The former head of MI5 delivered a devastating critique of the invasion of Iraq today, saying it substantially increased the threat of terrorist attacks in Britain and was a significant factor behind the radicalisation of young Muslims in the UK.
Lady Eliza Manningham-Buller told the Chilcot inquiry into the UK's role in Iraq: "Our involvement in Iraq radicalised, for want of a better word, a whole generation of young people – not a whole generation, a few among a generation – who saw our involvement in Iraq and Afghanistan as being an attack upon Islam."
Asked by Sir Roderic Lyne, a member of the inquiry, to what extent the conflict exacerbated the threat from international terrorism facing Britain, she replied: "Substantially."
She was not surprised, she said, that UK citizens were behind the 7/7 attacks in London nor that increasing number of Britons were "attracted to the ideology of Osama bin Laden and saw the attacks on Iraq and Afghanistan as threatening their co-religionists and the Muslim world".

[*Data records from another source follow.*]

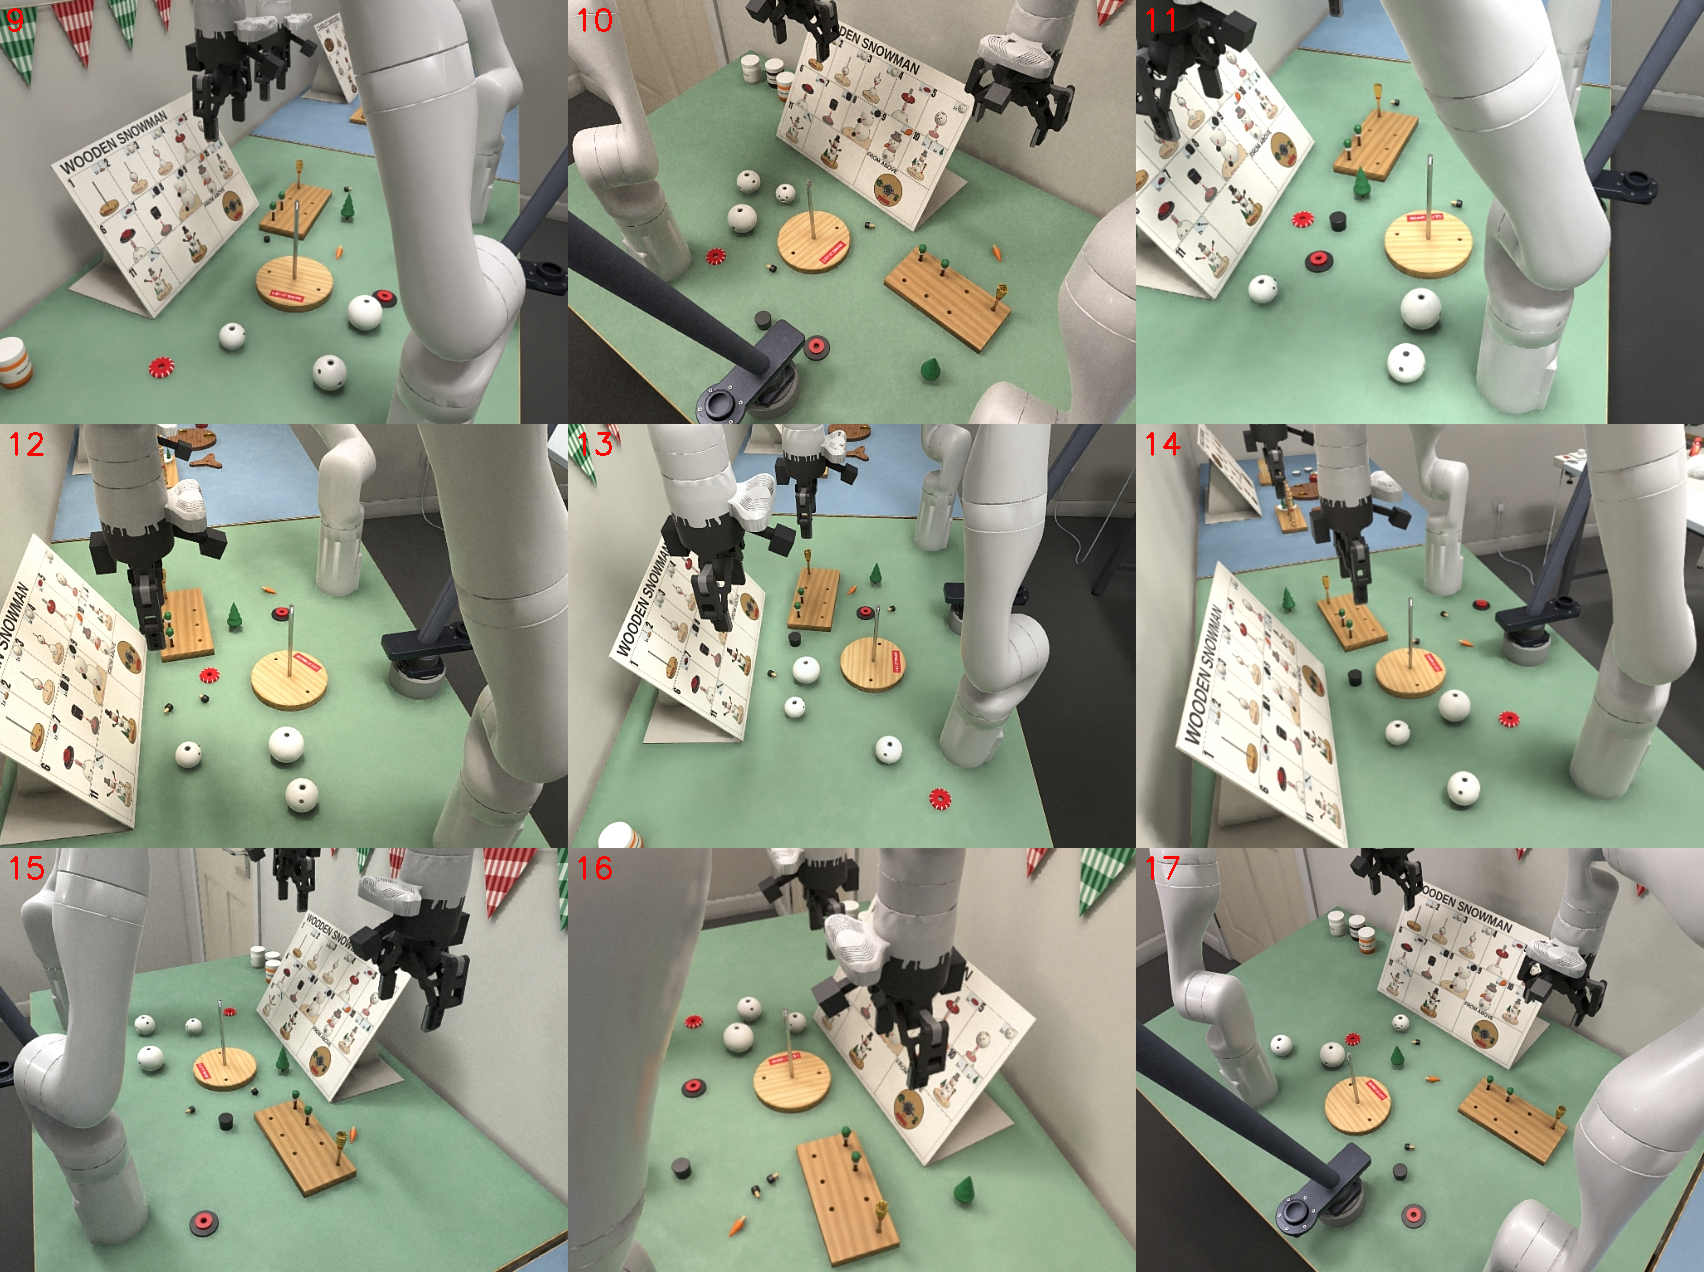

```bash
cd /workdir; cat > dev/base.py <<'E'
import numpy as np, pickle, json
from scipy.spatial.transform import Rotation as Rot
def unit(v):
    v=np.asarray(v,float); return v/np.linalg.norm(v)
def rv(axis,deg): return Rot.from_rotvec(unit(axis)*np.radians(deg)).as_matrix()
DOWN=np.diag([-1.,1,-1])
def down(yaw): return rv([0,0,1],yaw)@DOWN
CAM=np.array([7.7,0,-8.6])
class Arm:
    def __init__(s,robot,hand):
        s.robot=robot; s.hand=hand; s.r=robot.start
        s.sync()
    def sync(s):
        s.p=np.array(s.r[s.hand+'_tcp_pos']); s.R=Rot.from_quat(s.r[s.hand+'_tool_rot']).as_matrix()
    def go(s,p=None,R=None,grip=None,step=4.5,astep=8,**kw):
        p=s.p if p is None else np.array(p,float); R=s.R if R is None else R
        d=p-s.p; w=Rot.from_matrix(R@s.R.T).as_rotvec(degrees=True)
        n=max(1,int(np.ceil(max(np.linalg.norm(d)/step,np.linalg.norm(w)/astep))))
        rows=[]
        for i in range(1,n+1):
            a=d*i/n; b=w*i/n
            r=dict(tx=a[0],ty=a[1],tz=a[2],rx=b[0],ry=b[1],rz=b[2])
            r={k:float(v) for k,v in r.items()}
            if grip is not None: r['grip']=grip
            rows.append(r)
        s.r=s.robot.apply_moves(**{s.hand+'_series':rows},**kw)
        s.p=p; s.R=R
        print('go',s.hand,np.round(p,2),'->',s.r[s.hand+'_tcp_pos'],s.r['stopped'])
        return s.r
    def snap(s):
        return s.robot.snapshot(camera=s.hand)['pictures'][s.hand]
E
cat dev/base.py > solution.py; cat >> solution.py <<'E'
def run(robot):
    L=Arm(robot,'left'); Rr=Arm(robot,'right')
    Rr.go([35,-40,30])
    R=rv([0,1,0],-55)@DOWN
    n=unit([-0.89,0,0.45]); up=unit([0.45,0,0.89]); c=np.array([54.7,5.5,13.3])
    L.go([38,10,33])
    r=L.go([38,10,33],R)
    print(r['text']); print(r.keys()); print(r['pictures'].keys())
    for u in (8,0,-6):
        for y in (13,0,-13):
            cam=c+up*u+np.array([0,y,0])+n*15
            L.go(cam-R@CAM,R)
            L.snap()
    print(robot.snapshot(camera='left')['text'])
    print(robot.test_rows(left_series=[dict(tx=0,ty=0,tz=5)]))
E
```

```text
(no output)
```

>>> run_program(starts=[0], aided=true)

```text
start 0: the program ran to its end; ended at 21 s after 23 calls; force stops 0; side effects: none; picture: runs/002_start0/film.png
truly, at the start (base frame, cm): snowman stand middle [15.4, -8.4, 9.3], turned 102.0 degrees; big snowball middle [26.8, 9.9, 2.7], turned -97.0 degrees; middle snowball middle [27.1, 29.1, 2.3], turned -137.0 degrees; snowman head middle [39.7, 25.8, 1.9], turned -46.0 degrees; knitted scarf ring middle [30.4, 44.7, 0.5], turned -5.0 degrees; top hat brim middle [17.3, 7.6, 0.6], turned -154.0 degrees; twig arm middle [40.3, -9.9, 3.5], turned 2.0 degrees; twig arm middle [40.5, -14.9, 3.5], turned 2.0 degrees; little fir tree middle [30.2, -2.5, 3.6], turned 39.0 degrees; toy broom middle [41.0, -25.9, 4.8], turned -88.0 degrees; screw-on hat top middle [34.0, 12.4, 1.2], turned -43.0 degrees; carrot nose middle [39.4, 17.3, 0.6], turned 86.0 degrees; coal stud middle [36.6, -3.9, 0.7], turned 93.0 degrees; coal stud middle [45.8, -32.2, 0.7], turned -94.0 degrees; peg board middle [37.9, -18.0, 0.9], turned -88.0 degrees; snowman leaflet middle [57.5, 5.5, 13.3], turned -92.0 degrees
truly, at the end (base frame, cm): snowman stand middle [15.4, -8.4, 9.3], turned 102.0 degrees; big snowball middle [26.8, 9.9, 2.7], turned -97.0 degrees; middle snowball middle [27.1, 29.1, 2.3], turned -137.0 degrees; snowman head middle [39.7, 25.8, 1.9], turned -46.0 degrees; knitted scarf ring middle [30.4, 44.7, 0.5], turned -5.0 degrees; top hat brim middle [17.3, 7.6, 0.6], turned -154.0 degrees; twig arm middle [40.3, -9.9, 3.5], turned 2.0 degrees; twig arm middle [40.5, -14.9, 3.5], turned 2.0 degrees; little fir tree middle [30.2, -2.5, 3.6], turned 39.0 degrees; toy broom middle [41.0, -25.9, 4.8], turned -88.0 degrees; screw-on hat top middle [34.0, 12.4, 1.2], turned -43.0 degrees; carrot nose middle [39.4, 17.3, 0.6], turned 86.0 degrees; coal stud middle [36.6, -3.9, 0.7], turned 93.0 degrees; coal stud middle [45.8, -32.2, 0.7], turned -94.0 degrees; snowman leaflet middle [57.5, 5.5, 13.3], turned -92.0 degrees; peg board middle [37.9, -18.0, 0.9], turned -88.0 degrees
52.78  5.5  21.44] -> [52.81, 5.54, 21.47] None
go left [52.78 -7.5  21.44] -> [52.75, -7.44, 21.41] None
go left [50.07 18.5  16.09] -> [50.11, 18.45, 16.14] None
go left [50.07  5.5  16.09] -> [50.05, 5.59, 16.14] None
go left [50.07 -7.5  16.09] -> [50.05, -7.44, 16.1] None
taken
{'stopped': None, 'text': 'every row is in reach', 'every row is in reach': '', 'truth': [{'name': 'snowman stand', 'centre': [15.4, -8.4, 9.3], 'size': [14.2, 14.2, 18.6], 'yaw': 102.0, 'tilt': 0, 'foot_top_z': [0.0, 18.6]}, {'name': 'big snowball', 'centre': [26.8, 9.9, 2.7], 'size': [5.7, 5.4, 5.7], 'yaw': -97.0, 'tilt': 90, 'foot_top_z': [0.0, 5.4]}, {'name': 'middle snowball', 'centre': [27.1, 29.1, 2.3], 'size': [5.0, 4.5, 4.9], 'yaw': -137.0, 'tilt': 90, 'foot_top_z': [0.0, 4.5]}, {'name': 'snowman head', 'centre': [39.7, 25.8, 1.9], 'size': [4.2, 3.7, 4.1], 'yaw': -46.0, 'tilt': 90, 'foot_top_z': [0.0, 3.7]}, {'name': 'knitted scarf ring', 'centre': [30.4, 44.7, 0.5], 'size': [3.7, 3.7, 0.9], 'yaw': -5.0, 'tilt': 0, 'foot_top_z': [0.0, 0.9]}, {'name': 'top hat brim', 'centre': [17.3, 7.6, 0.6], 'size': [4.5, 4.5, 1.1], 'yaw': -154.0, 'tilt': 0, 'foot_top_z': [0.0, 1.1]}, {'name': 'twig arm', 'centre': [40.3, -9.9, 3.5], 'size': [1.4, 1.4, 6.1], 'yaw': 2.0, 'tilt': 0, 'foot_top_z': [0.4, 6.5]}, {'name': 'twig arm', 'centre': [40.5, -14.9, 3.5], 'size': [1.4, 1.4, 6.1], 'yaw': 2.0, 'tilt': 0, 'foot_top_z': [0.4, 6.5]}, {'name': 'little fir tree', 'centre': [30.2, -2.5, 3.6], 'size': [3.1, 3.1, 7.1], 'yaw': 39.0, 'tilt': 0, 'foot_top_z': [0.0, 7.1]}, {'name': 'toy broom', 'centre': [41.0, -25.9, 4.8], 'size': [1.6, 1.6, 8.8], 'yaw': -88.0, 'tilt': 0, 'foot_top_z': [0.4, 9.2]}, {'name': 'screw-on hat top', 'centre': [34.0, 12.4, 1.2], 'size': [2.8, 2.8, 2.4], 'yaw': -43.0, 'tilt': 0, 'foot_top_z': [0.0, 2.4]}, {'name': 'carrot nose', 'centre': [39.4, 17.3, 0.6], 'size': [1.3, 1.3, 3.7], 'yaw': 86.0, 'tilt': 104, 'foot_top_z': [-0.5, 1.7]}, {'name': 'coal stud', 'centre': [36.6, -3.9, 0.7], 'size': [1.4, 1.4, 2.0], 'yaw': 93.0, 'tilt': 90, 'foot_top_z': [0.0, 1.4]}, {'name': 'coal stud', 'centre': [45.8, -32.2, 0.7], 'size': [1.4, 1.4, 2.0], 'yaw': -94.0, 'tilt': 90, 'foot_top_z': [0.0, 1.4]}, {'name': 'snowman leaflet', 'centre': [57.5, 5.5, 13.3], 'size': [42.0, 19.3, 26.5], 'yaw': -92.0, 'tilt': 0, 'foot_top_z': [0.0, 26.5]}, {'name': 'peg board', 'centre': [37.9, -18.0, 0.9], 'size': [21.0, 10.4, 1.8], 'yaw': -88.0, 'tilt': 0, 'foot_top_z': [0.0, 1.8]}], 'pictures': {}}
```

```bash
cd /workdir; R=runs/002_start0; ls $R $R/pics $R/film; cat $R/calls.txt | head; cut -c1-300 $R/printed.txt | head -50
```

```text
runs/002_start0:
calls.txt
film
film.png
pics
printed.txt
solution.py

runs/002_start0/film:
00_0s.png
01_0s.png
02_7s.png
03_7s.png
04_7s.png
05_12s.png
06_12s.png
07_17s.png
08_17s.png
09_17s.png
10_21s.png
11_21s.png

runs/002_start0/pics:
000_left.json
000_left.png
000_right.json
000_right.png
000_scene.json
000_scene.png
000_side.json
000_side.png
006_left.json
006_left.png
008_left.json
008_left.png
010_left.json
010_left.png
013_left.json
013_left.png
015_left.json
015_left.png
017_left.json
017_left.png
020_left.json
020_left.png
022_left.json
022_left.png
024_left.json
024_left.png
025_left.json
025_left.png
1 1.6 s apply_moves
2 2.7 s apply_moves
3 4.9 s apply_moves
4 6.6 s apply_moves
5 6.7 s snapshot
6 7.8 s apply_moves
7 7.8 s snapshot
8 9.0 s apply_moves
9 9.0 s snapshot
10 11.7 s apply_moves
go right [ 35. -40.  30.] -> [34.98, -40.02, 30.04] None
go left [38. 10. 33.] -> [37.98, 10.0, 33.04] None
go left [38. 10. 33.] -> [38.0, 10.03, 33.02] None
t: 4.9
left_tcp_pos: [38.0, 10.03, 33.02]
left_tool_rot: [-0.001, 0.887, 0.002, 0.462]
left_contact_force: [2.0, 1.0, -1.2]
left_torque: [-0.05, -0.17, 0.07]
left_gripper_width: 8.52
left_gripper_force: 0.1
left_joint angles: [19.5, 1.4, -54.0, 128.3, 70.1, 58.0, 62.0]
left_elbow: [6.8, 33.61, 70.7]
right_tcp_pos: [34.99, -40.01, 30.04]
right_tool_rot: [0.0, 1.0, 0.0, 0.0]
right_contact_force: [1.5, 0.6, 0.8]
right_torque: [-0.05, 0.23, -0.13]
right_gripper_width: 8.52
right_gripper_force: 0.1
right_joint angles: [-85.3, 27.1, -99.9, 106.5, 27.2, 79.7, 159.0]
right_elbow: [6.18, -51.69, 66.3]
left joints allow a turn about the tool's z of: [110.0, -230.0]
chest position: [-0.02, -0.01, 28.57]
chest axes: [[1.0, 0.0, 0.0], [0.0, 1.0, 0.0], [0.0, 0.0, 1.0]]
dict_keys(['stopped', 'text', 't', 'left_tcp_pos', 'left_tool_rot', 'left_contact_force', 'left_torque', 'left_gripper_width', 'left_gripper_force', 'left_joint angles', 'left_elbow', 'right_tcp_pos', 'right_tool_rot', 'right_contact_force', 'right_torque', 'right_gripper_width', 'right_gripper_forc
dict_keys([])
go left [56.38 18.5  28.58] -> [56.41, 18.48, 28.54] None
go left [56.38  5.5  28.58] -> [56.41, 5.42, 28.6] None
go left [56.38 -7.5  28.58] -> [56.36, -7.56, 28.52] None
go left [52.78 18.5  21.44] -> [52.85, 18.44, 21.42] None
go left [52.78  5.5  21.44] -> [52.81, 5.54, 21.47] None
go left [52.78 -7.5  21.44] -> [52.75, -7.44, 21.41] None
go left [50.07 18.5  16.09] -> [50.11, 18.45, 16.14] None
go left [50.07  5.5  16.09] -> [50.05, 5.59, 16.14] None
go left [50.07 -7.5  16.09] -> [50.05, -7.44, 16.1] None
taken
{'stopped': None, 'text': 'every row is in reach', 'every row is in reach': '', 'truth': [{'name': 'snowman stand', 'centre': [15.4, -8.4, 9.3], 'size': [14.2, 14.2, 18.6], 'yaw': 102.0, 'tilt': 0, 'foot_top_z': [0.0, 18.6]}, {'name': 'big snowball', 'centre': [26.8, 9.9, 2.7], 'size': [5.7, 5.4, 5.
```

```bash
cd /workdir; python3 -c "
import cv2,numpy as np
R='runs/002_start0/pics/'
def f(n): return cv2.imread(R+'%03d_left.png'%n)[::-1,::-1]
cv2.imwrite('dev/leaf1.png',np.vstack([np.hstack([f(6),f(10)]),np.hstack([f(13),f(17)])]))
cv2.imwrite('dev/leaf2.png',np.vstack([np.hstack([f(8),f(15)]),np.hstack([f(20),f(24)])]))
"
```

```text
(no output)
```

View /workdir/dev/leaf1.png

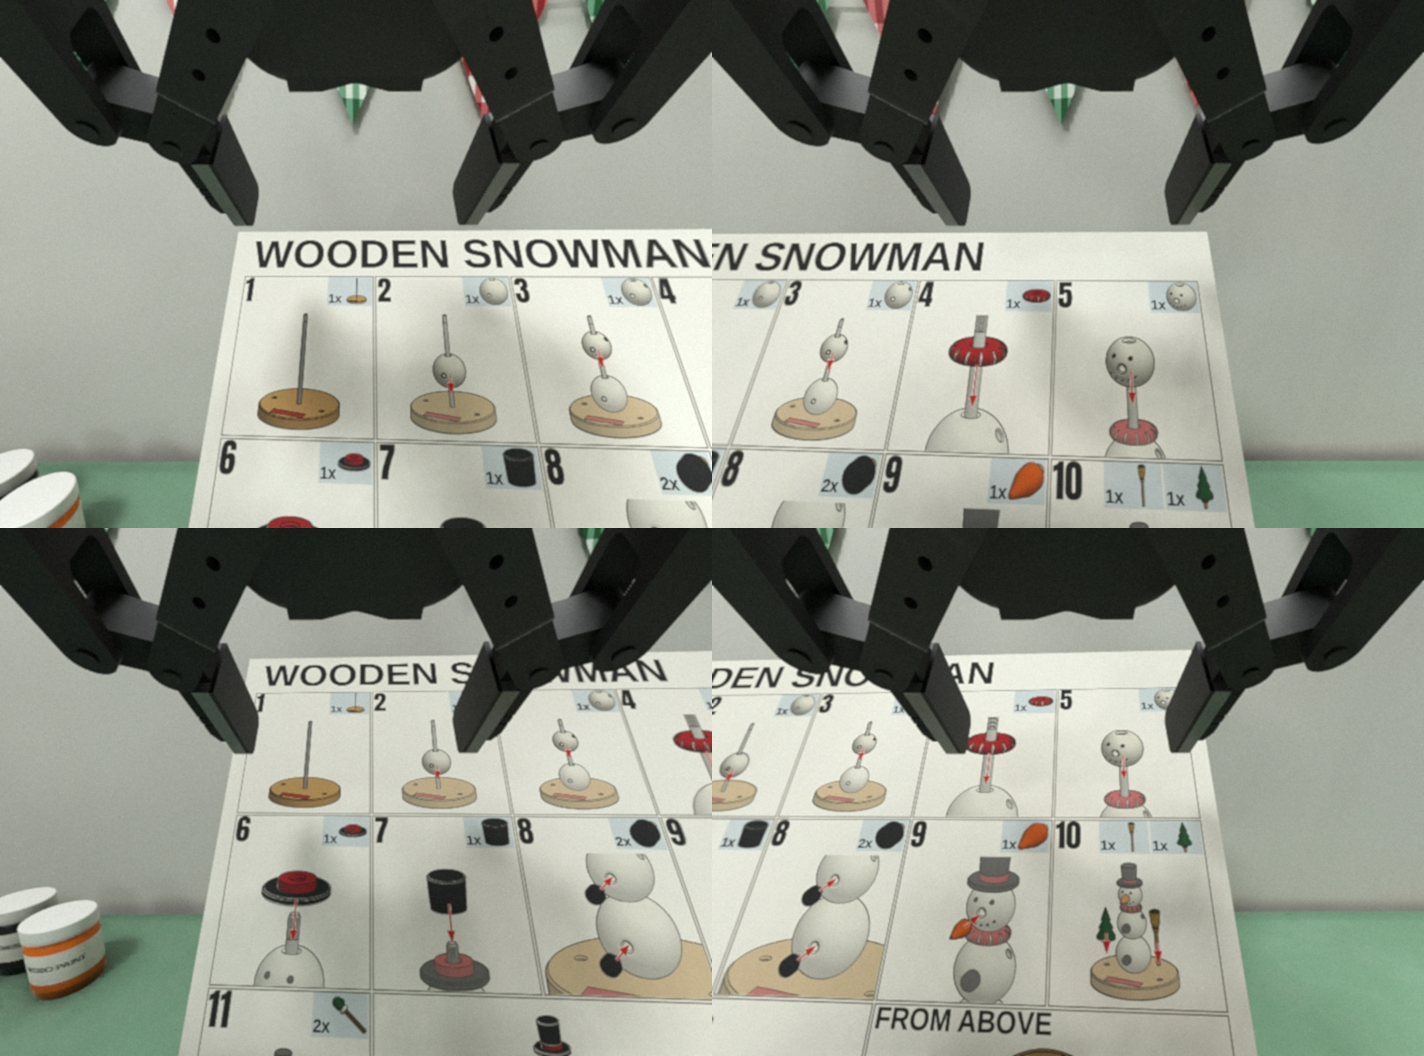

Invading Iraq and toppling Saddam Hussein allowed al-Qaida to establish a foothold in Iraq which it had never previously managed. "Arguably, we gave Osama bin Laden his Iraqi jihad so that he was able to move into Iraq in a way that he was not before," Manningham-Buller told the inquiry.
She referred to assessments by the Joint Intelligence Committee, of which she was a member, warning ministers that an invasion of Iraq would increase the terrorist threat to Britain. If they read the reports, she said, ministers would have been in no doubt over the threat.